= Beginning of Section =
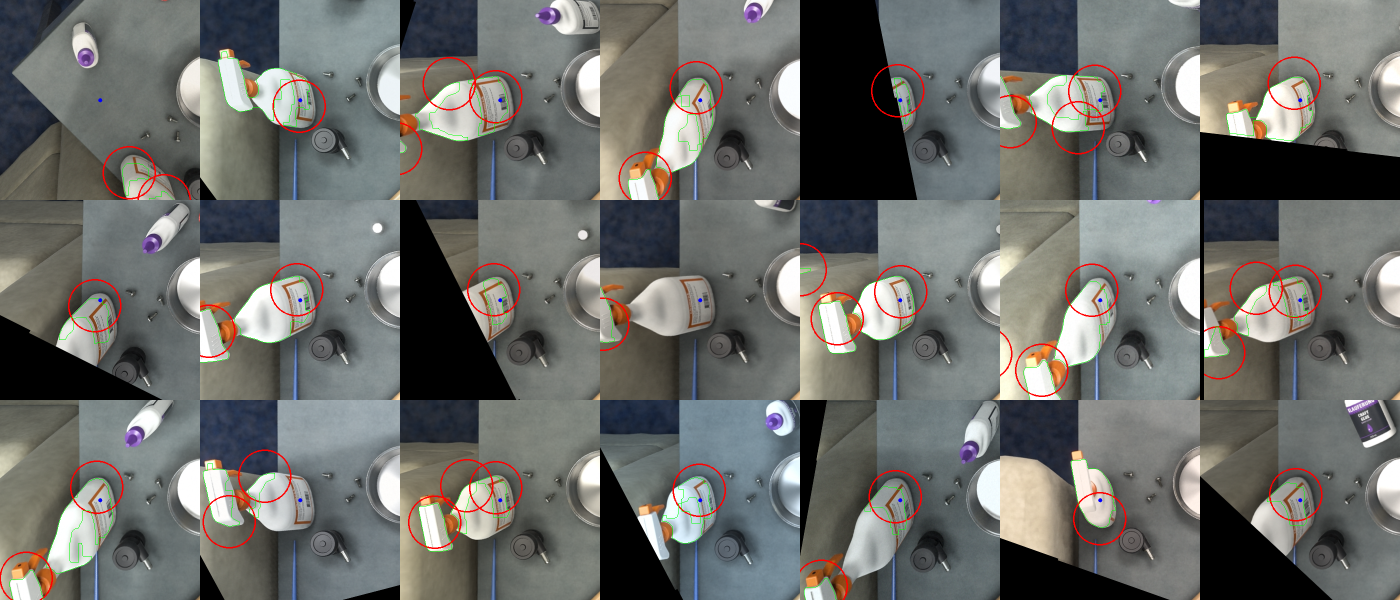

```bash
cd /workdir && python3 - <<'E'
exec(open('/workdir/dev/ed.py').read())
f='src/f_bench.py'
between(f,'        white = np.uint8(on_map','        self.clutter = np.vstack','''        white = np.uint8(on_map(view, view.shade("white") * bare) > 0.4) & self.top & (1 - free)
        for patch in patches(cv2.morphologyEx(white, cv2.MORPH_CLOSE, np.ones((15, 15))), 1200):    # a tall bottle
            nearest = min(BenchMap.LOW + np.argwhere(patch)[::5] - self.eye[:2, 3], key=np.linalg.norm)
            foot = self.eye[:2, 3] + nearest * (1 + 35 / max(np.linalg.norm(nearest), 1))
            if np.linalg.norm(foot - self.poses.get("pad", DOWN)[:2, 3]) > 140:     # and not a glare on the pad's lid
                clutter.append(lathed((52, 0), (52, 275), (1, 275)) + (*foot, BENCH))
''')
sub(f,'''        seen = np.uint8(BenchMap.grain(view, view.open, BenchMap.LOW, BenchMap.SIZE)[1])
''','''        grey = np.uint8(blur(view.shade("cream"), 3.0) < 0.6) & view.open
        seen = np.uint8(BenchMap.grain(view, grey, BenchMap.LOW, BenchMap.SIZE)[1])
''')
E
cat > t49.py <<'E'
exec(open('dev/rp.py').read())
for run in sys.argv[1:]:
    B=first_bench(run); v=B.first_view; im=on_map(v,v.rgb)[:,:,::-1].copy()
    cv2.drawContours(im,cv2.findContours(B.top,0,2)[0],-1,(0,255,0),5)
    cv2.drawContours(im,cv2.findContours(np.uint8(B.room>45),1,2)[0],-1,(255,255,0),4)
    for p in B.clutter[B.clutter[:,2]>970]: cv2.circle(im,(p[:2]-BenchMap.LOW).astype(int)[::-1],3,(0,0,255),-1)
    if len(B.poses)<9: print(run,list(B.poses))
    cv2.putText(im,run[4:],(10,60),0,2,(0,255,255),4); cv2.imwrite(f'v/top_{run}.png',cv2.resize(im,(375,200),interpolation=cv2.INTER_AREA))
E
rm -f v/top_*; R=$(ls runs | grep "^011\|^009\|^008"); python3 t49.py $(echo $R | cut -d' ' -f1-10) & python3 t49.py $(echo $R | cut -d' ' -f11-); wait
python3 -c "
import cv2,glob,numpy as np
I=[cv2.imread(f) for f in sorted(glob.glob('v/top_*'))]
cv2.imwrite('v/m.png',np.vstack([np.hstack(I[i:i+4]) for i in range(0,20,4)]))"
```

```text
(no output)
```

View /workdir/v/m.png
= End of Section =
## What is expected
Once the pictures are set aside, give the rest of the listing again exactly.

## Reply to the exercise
```bash
cd /workdir && python3 - <<'E'
exec(open('/workdir/dev/ed.py').read())
f='src/f_bench.py'
between(f,'        white = np.uint8(on_map','        self.clutter = np.vstack','''        white = np.uint8(on_map(view, view.shade("white") * bare) > 0.4) & self.top & (1 - free)
        for patch in patches(cv2.morphologyEx(white, cv2.MORPH_CLOSE, np.ones((15, 15))), 1200):    # a tall bottle
            nearest = min(BenchMap.LOW + np.argwhere(patch)[::5] - self.eye[:2, 3], key=np.linalg.norm)
            foot = self.eye[:2, 3] + nearest * (1 + 35 / max(np.linalg.norm(nearest), 1))
            if np.linalg.norm(foot - self.poses.get("pad", DOWN)[:2, 3]) > 140:     # and not a glare on the pad's lid
                clutter.append(lathed((52, 0), (52, 275), (1, 275)) + (*foot, BENCH))
''')
sub(f,'''        seen = np.uint8(BenchMap.grain(view, view.open, BenchMap.LOW, BenchMap.SIZE)[1])
''','''        grey = np.uint8(blur(view.shade("cream"), 3.0) < 0.6) & view.open
        seen = np.uint8(BenchMap.grain(view, grey, BenchMap.LOW, BenchMap.SIZE)[1])
''')
E
cat > t49.py <<'E'
exec(open('dev/rp.py').read())
for run in sys.argv[1:]:
    B=first_bench(run); v=B.first_view; im=on_map(v,v.rgb)[:,:,::-1].copy()
    cv2.drawContours(im,cv2.findContours(B.top,0,2)[0],-1,(0,255,0),5)
    cv2.drawContours(im,cv2.findContours(np.uint8(B.room>45),1,2)[0],-1,(255,255,0),4)
    for p in B.clutter[B.clutter[:,2]>970]: cv2.circle(im,(p[:2]-BenchMap.LOW).astype(int)[::-1],3,(0,0,255),-1)
    if len(B.poses)<9: print(run,list(B.poses))
    cv2.putText(im,run[4:],(10,60),0,2,(0,255,255),4); cv2.imwrite(f'v/top_{run}.png',cv2.resize(im,(375,200),interpolation=cv2.INTER_AREA))
E
rm -f v/top_*; R=$(ls runs | grep "^011\|^009\|^008"); python3 t49.py $(echo $R | cut -d' ' -f1-10) & python3 t49.py $(echo $R | cut -d' ' -f11-); wait
python3 -c "
import cv2,glob,numpy as np
I=[cv2.imread(f) for f in sorted(glob.glob('v/top_*'))]
cv2.imwrite('v/m.png',np.vstack([np.hstack(I[i:i+4]) for i in range(0,20,4)]))"
```

```text
(no output)
```

View /workdir/v/m.png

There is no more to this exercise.